Anybody for 'Man of La Plancha?'"

No, but, funny coincidence, I am up for a role as one of the dead piglets competing for a place in a sack of herbed saltwater in this fall’s Off-Off-Broadway production of “A Chorus Brine.”

ZING!

6 Comments:

Blogger TG said...

i so admire your ability to run through all this and (using a bruni-esque verb) stomach it. how do you not poke your eyes out? i just can't stand the fucker's writing, myself. all those painful culinary metaphors like "Their antics pepper gossip columns" and "a dollop of hope" and "an overstuffed, overbaked first episode", i mean, you're supposed to work out that kind of crackerjack journalism-101 crap EARLY in your journalism career. but unfortunately, it's typical of an ex "news" dope who moves to lifestyles/fluff and thinks that feature writing = shitty-ass puns. wotta friggin clown

11:00 PM, September 20, 2005  
Anonymous NY Times Embarrassed?! said...

Anyone else notice that Bruni's Kitchen Confidential review was posted online in this week's Dining Section when it went up last night, and that it was removed this morning?

11:36 AM, September 21, 2005  
Anonymous UppEastSideAl said...

this is hysterical. i am alternately repulsed and riveted whenever i hear FB on my radio in the morning (WQXR). how did he get this plum ( ha-"plum" worthy of FB) job?? also anyone notice an eerie vocal resemblance to NYT theater critic Ben Branley? so funny your site! thanks.

11:37 AM, September 21, 2005  
Blogger Jules said...

Well, actually, I kind of appreciate his presence in the food writing world.
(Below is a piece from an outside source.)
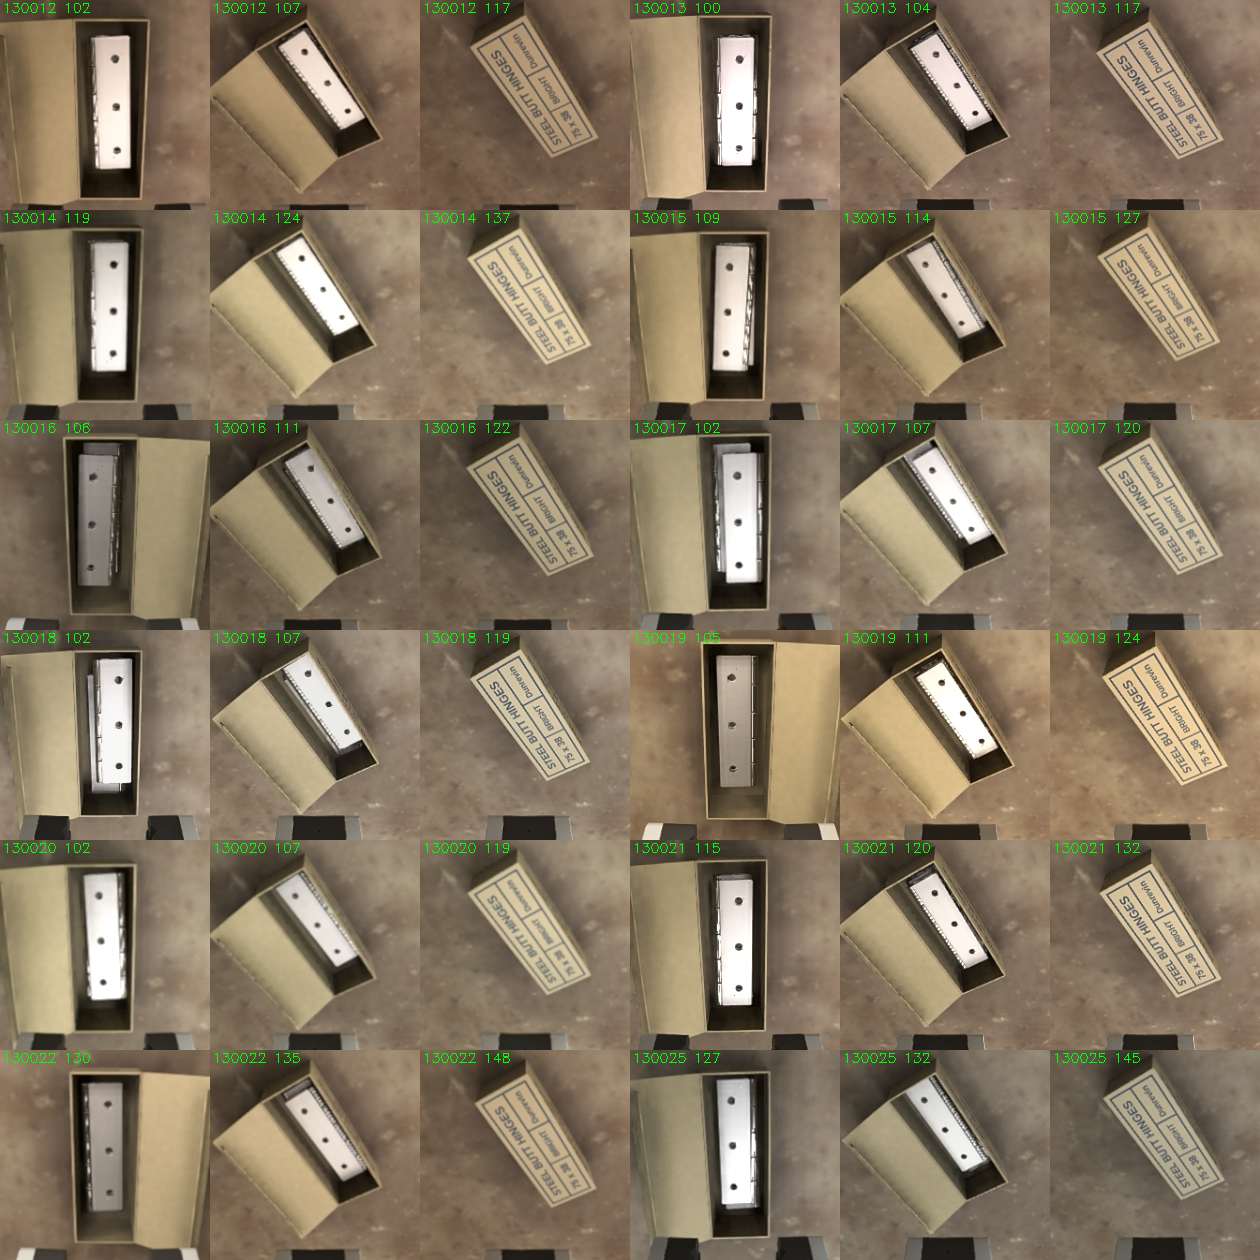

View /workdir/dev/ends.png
Yes, he's outta control, but I've never been one for control, except in the tops of panty hose. As a comedian, I couldn't be happier that someone with a flare for the silly is at the most serious post in town.

11:39 AM, September 21, 2005  
Anonymous Anonymous said...

Jules, you rock! Keep giving Bruni hell. You're the blog highlight of my week.

2:02 PM, September 21, 2005  
Anonymous Anonymous said...

Oh Jules, you so bore me. I think you have a penchant for boredom. You must sweat just by thinking. May I suggest that you move to the middle of nowhere, eat at restaurants for under $10, talk with people who've never left town, and then comeback to NYC with a better attitude for why food is taken seriously here. Sure, pomp sells copy. But a $150 shitty meal is a big chunk of change from your salary. Sure escargot and caviar taste slimy and disgusting, but some people waste their money on meth or crack.